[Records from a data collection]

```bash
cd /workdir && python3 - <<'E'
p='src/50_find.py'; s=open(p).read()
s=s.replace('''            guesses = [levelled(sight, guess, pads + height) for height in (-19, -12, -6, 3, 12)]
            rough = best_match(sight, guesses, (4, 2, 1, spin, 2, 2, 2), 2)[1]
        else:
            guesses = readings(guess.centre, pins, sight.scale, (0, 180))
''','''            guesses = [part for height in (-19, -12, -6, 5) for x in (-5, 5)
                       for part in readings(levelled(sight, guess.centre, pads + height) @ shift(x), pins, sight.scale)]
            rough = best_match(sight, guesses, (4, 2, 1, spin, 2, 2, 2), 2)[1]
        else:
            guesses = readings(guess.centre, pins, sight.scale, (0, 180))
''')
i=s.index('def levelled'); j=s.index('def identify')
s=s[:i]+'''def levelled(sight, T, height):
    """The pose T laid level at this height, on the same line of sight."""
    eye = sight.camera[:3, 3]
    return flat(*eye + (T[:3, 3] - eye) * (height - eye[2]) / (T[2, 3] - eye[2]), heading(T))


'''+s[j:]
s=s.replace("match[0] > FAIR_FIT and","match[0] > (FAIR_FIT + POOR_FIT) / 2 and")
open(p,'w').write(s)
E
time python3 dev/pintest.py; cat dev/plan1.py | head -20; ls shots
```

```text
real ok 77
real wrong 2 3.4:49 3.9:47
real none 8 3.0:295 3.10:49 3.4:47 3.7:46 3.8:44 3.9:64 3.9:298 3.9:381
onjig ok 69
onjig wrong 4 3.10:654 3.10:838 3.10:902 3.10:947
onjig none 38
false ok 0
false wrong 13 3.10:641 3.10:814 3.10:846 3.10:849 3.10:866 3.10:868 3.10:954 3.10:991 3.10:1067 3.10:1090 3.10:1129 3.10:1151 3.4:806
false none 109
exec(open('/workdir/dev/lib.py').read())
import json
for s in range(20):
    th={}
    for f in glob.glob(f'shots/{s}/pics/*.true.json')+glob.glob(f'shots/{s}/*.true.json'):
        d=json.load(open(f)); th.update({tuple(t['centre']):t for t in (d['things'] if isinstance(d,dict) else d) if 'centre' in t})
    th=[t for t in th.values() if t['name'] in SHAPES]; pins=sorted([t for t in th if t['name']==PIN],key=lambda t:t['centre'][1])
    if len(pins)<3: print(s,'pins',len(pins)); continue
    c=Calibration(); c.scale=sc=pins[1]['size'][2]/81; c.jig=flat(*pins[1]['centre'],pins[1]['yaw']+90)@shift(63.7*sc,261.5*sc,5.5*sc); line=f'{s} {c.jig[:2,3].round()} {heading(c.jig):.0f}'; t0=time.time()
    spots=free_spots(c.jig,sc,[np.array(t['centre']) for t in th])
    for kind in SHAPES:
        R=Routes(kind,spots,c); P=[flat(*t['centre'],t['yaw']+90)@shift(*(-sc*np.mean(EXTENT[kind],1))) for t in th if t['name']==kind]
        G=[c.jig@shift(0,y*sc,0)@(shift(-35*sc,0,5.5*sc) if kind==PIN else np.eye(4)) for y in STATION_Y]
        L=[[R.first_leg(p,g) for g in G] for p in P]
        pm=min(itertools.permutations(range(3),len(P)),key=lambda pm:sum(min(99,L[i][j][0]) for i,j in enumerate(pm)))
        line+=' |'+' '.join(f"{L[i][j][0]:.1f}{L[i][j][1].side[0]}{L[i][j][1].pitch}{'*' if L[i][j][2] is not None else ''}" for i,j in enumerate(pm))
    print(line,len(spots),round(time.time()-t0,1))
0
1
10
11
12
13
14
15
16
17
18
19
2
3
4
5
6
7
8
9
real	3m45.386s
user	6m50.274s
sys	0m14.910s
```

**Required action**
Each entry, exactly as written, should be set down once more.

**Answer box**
```bash
cd /workdir && python3 - <<'E'
p='src/50_find.py'; s=open(p).read()
s=s.replace('''            guesses = [levelled(sight, guess, pads + height) for height in (-19, -12, -6, 3, 12)]
            rough = best_match(sight, guesses, (4, 2, 1, spin, 2, 2, 2), 2)[1]
        else:
            guesses = readings(guess.centre, pins, sight.scale, (0, 180))
''','''            guesses = [part for height in (-19, -12, -6, 5) for x in (-5, 5)
                       for part in readings(levelled(sight, guess.centre, pads + height) @ shift(x), pins, sight.scale)]
            rough = best_match(sight, guesses, (4, 2, 1, spin, 2, 2, 2), 2)[1]
        else:
            guesses = readings(guess.centre, pins, sight.scale, (0, 180))
''')
i=s.index('def levelled'); j=s.index('def identify')
s=s[:i]+'''def levelled(sight, T, height):
    """The pose T laid level at this height, on the same line of sight."""
    eye = sight.camera[:3, 3]
    return flat(*eye + (T[:3, 3] - eye) * (height - eye[2]) / (T[2, 3] - eye[2]), heading(T))


'''+s[j:]
s=s.replace("match[0] > FAIR_FIT and","match[0] > (FAIR_FIT + POOR_FIT) / 2 and")
open(p,'w').write(s)
E
time python3 dev/pintest.py; cat dev/plan1.py | head -20; ls shots
```

```text
real ok 77
real wrong 2 3.4:49 3.9:47
real none 8 3.0:295 3.10:49 3.4:47 3.7:46 3.8:44 3.9:64 3.9:298 3.9:381
onjig ok 69
onjig wrong 4 3.10:654 3.10:838 3.10:902 3.10:947
onjig none 38
false ok 0
false wrong 13 3.10:641 3.10:814 3.10:846 3.10:849 3.10:866 3.10:868 3.10:954 3.10:991 3.10:1067 3.10:1090 3.10:1129 3.10:1151 3.4:806
false none 109
exec(open('/workdir/dev/lib.py').read())
import json
for s in range(20):
    th={}
    for f in glob.glob(f'shots/{s}/pics/*.true.json')+glob.glob(f'shots/{s}/*.true.json'):
        d=json.load(open(f)); th.update({tuple(t['centre']):t for t in (d['things'] if isinstance(d,dict) else d) if 'centre' in t})
    th=[t for t in th.values() if t['name'] in SHAPES]; pins=sorted([t for t in th if t['name']==PIN],key=lambda t:t['centre'][1])
    if len(pins)<3: print(s,'pins',len(pins)); continue
    c=Calibration(); c.scale=sc=pins[1]['size'][2]/81; c.jig=flat(*pins[1]['centre'],pins[1]['yaw']+90)@shift(63.7*sc,261.5*sc,5.5*sc); line=f'{s} {c.jig[:2,3].round()} {heading(c.jig):.0f}'; t0=time.time()
    spots=free_spots(c.jig,sc,[np.array(t['centre']) for t in th])
    for kind in SHAPES:
        R=Routes(kind,spots,c); P=[flat(*t['centre'],t['yaw']+90)@shift(*(-sc*np.mean(EXTENT[kind],1))) for t in th if t['name']==kind]
        G=[c.jig@shift(0,y*sc,0)@(shift(-35*sc,0,5.5*sc) if kind==PIN else np.eye(4)) for y in STATION_Y]
        L=[[R.first_leg(p,g) for g in G] for p in P]
        pm=min(itertools.permutations(range(3),len(P)),key=lambda pm:sum(min(99,L[i][j][0]) for i,j in enumerate(pm)))
        line+=' |'+' '.join(f"{L[i][j][0]:.1f}{L[i][j][1].side[0]}{L[i][j][1].pitch}{'*' if L[i][j][2] is not None else ''}" for i,j in enumerate(pm))
    print(line,len(spots),round(time.time()-t0,1))
0
1
10
11
12
13
14
15
16
17
18
19
2
3
4
5
6
7
8
9
real	3m45.386s
user	6m50.274s
sys	0m14.910s
```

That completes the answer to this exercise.